Где сейчас Асташков? Знает, помнит ли обо мне?.. А батарея наша? Взглянуть бы, как она там?.. Через гнилые болота шли, сквозь вьюги лютые… Черные от злости и пороховой копоти, угорелые от смрада пожарищ, шли и зимой и летом, и в осеннюю непогодь, и в коварно-веселую распутицу весны… При солнце затылком и глазами с привычным страхом стерегли небо, а при луне, едва заснув, на дне окопа примерзали к голой земле… Томились без воды в жару и радостно балдели от запаха высыхающих возле костра мокрых шинелей и портянок, от родного духа мерзлого, оживающего на зубах хлеба, от вкуса противной, железисто-ледяной водки… Каждый миг могли пулю схлопотать, могли сгореть, разорваться на куски — а ничего, здорово было!.. Дружно ломали врага, знали свой путь. А теперь?.. Одна у меня война — тягаться с самим собой…

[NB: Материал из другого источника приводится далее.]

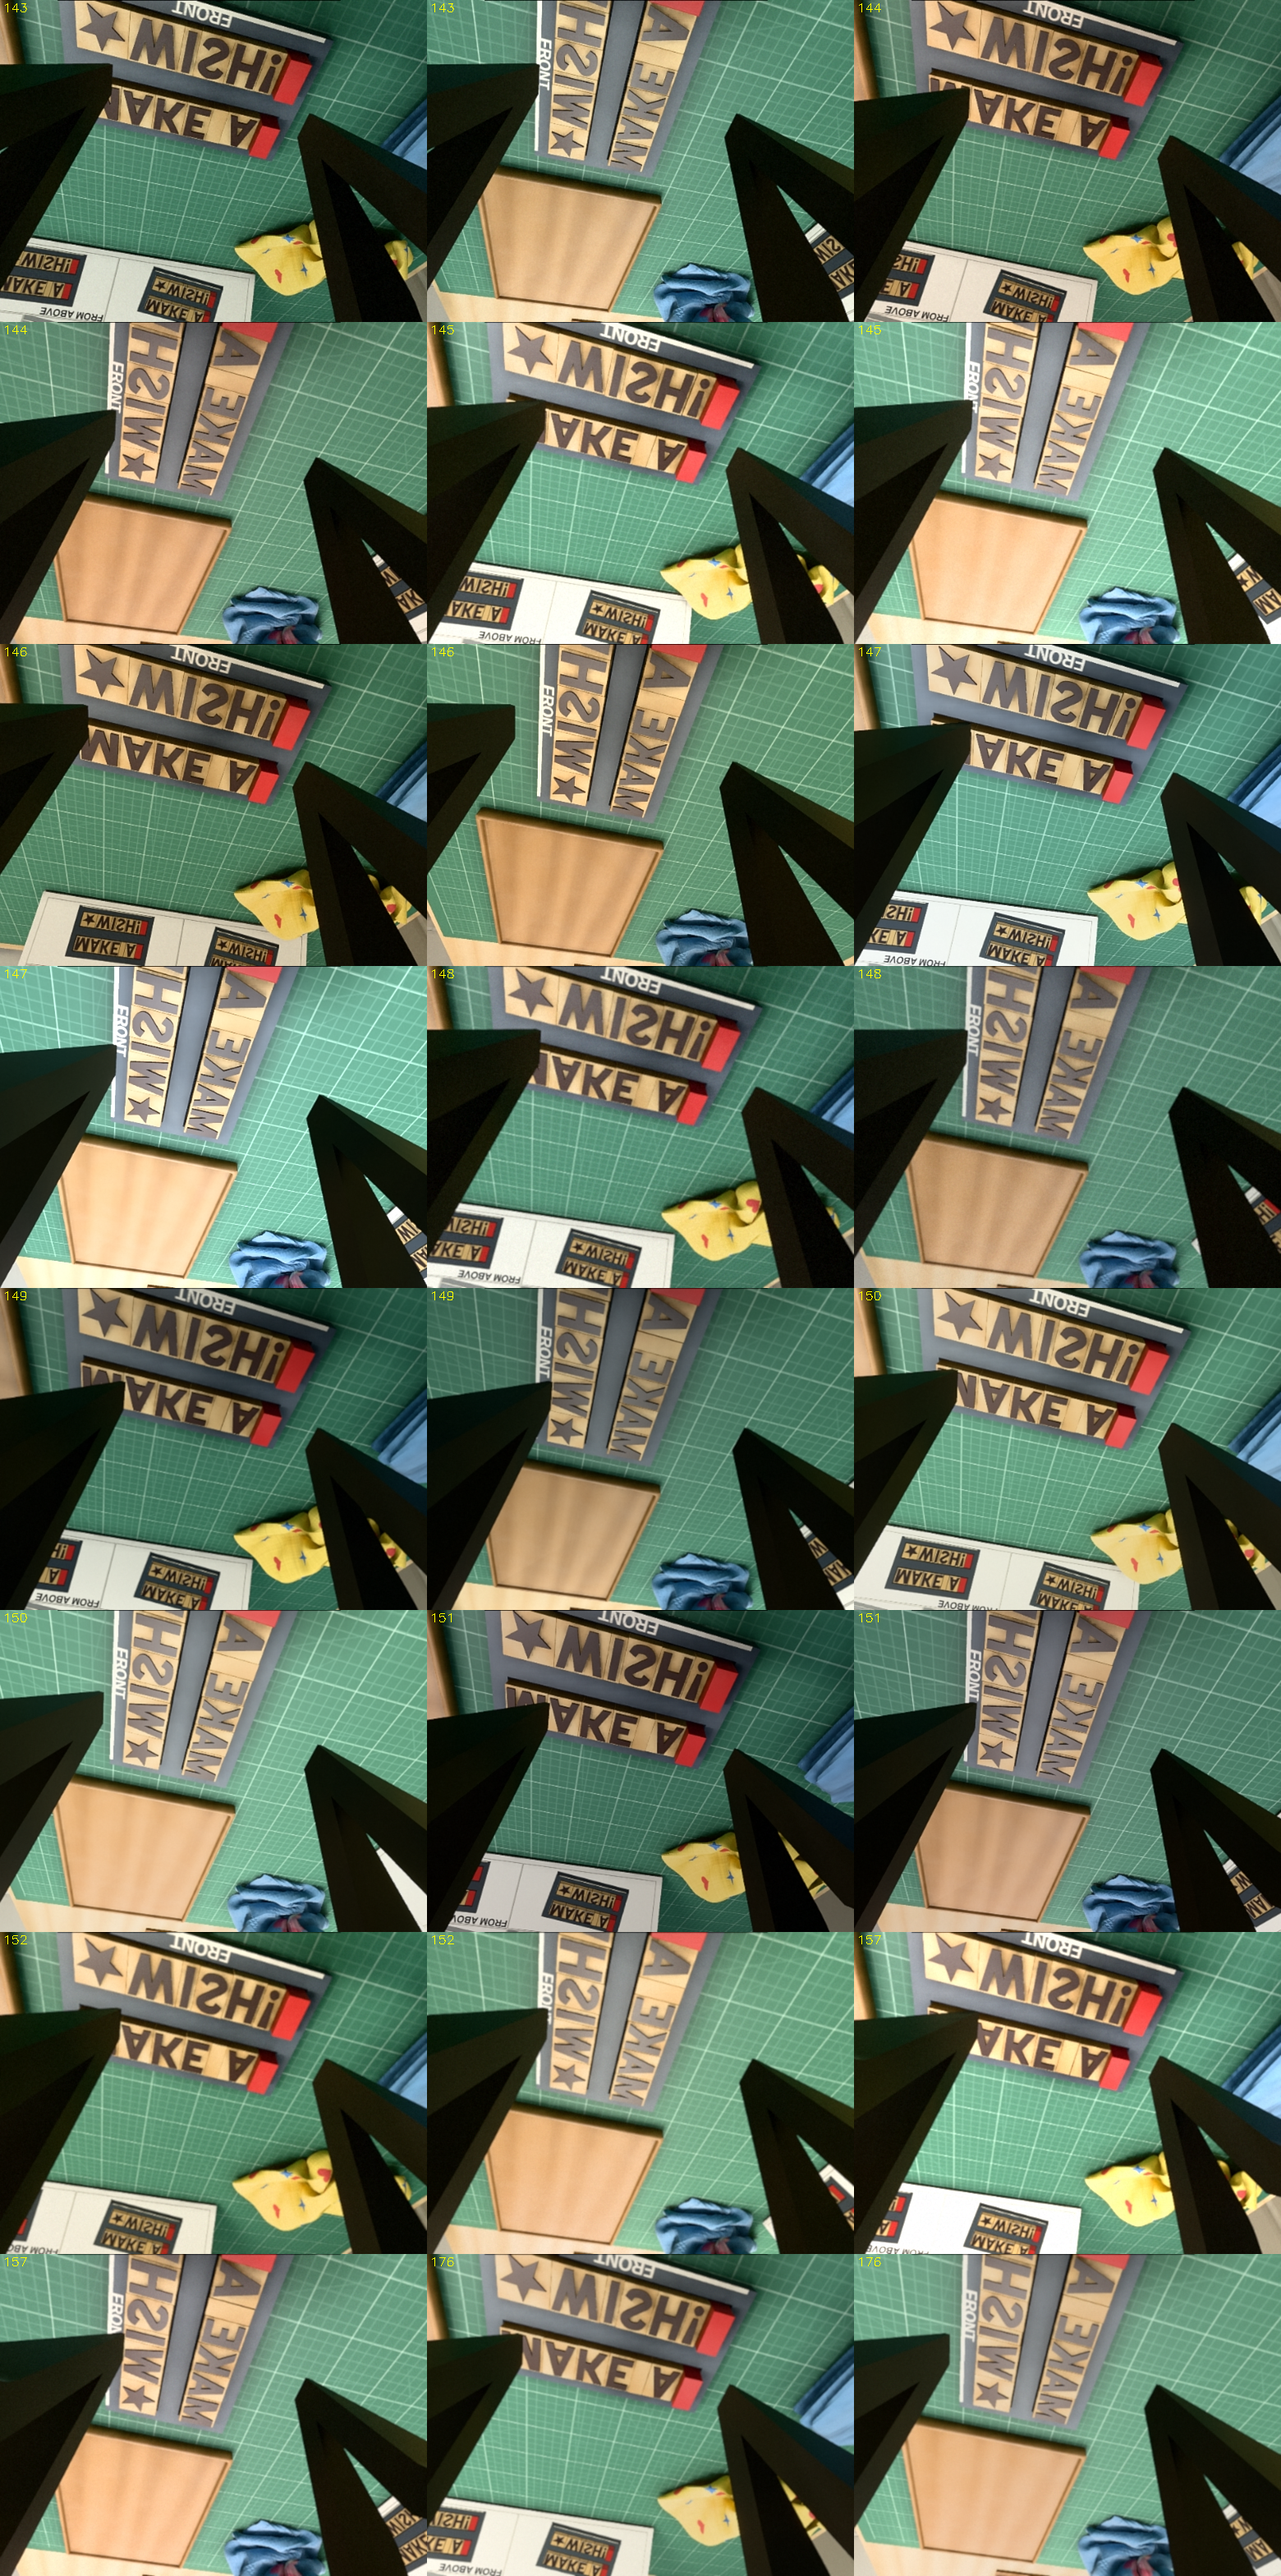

Устий прижал к себе руку жены и, отталкивая колющие душу мысли, стал расплываться во сне… Его зазнобило, по спине пробегали сырые сквозняки. Он во что-то кутался и, не останавливаясь, тяжело и подневольно шагал вперед к выступившей из холодного тумана двугорбой Верблюжьей горе. Коченеющей спиной и затылком ощущал холод взглядов толпы, что шла за ним, конвоируя его. В толпе было много знакомых лиц, но все они выражали глухую суровость и осуждение. Шли медленно, но твердо, простоволосые, в расстегнутых шинелях — комбат Асташков, наводчик Мергалиев, курсанты, в белых халатах шли госпитальные врачи, няни, вперемешку с ними шагали ключевцы Степан Васенин, Федор Бредихин, Нюра Корюшина, Кузьма Данилович, Костюшка-счетовод, Михаил Агапов на костылях и все живые и мертвые, кого он, Устин, знал, видел, встречал когда-либо в своей жизни. Все они тут собрались для него, из-за него, и на их лицах — роковая предрешенность его судьбы. Тяжелы, непроницаемы лица, ни жалости в них, ни прощения. И чем выше в гору, тем неприступнее, несговорчивее взгляды. Люди идут губить его, и у них есть право на это. В небе, смятый ветром, плывет приглушенный перезвон церковных колоколов. Звуки рождаются в кузнице, которая вся просматривается насквозь, точно стеклянная. У наковальни стоит в чистой белой рубахе Панкрат и ровно, мерно, как часовой маятник, машет, бьет молотом, ведя какой-то зловещий отсчет надвигающейся развязке. На самой вершине горы Устин остановился, дальше идти было некуда: северный склон обрывался отвесной, бездонной, как опрокинутое серое небо, пропастью. Из нее несло земляной сыростью, и Устин опять стал кутаться во что-то. Но тут к нему подошли два курсанта и, повернув его лицом к людям, начали срывать с него одежду. Одежды было много, и они срывали ее, как листья с капустного вилка. «Ишь как упрятался, но ничего…» — буркнул один курсант. «Все равно доберемся», — твердо сказал другой. И добрались, сбросили с него всю верхнюю одежду. Устин стоял перед людьми в нижнем белье и чувствовал себя беззащитным младенцем, которого вынули из теплой зыбки и распеленали на студеном ветру.